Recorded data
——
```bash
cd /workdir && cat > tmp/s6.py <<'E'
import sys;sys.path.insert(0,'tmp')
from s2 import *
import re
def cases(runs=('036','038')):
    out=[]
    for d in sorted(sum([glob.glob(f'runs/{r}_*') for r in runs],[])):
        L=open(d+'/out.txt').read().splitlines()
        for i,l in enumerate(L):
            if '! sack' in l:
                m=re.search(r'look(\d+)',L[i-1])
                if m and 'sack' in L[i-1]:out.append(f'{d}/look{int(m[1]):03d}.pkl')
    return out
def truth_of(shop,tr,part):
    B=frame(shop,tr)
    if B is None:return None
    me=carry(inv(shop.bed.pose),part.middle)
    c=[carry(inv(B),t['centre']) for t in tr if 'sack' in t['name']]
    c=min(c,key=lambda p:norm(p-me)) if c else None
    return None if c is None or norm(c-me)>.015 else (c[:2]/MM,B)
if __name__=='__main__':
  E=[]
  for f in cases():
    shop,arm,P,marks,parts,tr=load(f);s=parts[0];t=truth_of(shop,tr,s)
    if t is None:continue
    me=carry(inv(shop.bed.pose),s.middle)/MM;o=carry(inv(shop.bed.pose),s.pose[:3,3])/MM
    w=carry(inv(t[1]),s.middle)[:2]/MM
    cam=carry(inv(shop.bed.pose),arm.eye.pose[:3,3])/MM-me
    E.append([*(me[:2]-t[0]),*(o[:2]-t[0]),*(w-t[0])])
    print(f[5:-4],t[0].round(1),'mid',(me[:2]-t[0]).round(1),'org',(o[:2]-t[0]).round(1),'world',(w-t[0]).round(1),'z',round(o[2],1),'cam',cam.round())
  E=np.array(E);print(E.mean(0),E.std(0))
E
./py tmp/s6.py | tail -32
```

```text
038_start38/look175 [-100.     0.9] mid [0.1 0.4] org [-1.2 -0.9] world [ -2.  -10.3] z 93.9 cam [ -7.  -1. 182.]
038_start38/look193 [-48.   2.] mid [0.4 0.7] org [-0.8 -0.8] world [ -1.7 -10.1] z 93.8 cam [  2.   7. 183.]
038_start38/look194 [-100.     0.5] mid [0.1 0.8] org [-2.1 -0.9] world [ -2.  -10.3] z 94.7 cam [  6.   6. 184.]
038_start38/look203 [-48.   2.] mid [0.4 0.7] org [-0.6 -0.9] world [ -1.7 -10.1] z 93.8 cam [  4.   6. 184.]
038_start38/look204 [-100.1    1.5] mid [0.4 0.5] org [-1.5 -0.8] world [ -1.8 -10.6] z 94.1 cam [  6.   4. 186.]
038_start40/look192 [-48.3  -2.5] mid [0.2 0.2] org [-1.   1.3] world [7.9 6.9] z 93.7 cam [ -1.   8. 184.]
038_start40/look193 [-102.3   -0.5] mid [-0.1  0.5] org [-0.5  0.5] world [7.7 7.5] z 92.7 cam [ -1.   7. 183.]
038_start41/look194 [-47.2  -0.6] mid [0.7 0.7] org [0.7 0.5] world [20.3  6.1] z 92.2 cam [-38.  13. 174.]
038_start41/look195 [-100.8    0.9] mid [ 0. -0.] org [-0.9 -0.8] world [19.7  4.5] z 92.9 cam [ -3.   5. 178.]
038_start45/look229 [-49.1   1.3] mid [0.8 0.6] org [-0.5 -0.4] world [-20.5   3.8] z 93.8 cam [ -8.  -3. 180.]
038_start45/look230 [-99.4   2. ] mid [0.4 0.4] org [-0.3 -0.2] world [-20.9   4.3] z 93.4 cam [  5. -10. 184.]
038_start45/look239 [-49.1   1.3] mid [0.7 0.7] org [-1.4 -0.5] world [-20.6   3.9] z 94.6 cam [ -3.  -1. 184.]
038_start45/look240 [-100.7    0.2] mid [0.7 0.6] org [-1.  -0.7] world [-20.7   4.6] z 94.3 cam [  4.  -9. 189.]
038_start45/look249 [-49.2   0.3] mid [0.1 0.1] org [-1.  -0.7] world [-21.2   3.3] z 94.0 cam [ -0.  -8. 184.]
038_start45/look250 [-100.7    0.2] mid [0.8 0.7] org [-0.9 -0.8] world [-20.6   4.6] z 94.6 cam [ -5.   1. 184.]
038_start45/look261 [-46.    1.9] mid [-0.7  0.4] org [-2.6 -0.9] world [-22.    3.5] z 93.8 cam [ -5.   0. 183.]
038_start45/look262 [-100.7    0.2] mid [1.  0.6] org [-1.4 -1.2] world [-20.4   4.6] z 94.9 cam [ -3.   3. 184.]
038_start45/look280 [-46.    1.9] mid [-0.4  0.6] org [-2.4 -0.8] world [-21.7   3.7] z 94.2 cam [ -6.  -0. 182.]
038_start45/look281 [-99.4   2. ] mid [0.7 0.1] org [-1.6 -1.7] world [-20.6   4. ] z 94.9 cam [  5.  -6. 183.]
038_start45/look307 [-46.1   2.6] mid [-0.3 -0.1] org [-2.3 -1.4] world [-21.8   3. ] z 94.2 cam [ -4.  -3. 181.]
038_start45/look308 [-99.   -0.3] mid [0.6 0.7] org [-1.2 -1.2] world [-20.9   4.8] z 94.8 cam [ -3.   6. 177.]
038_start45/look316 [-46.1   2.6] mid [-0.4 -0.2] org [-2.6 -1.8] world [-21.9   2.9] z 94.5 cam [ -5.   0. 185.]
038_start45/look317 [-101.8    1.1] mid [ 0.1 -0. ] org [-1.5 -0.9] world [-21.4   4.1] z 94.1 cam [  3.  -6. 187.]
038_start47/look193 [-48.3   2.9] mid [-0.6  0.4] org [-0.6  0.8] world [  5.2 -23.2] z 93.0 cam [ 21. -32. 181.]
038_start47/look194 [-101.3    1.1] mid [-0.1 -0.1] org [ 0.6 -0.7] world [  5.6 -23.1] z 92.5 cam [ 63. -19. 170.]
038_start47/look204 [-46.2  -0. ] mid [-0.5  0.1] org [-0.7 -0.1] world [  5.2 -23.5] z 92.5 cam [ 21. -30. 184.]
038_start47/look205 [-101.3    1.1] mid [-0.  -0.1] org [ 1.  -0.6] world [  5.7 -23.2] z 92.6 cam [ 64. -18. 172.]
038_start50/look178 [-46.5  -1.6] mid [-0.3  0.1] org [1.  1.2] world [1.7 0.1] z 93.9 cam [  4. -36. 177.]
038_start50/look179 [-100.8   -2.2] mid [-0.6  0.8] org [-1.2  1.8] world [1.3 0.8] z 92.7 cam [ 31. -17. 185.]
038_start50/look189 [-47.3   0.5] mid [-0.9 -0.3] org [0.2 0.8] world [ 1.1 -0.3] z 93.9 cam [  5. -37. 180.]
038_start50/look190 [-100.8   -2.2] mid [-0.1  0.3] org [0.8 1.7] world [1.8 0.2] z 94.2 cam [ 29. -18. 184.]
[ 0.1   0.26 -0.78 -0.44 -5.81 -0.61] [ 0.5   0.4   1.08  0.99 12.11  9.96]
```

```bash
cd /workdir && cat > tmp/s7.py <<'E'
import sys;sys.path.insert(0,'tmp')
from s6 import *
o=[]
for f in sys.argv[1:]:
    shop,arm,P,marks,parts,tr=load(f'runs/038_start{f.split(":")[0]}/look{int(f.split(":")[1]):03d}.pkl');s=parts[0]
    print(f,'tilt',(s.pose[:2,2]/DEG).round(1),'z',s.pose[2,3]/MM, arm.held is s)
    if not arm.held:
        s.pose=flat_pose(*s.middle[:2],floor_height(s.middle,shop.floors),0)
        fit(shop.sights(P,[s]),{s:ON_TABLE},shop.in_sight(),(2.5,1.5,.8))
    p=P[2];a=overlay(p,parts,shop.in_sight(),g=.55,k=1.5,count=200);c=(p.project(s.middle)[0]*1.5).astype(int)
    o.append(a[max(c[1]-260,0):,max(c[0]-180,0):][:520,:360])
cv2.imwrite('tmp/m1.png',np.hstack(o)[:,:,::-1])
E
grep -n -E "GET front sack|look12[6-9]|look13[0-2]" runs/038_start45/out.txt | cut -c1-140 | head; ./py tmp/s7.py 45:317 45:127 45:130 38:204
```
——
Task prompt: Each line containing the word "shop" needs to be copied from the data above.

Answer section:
def truth_of(shop,tr,part):
    B=frame(shop,tr)
    me=carry(inv(shop.bed.pose),part.middle)
    shop,arm,P,marks,parts,tr=load(f);s=parts[0];t=truth_of(shop,tr,s)
    me=carry(inv(shop.bed.pose),s.middle)/MM;o=carry(inv(shop.bed.pose),s.pose[:3,3])/MM
    cam=carry(inv(shop.bed.pose),arm.eye.pose[:3,3])/MM-me
    shop,arm,P,marks,parts,tr=load(f'runs/038_start{f.split(":")[0]}/look{int(f.split(":")[1]):03d}.pkl');s=parts[0]
        s.pose=flat_pose(*s.middle[:2],floor_height(s.middle,shop.floors),0)
        fit(shop.sights(P,[s]),{s:ON_TABLE},shop.in_sight(),(2.5,1.5,.8))
    p=P[2];a=overlay(p,parts,shop.in_sight(),g=.55,k=1.5,count=200);c=(p.project(s.middle)[0]*1.5).astype(int)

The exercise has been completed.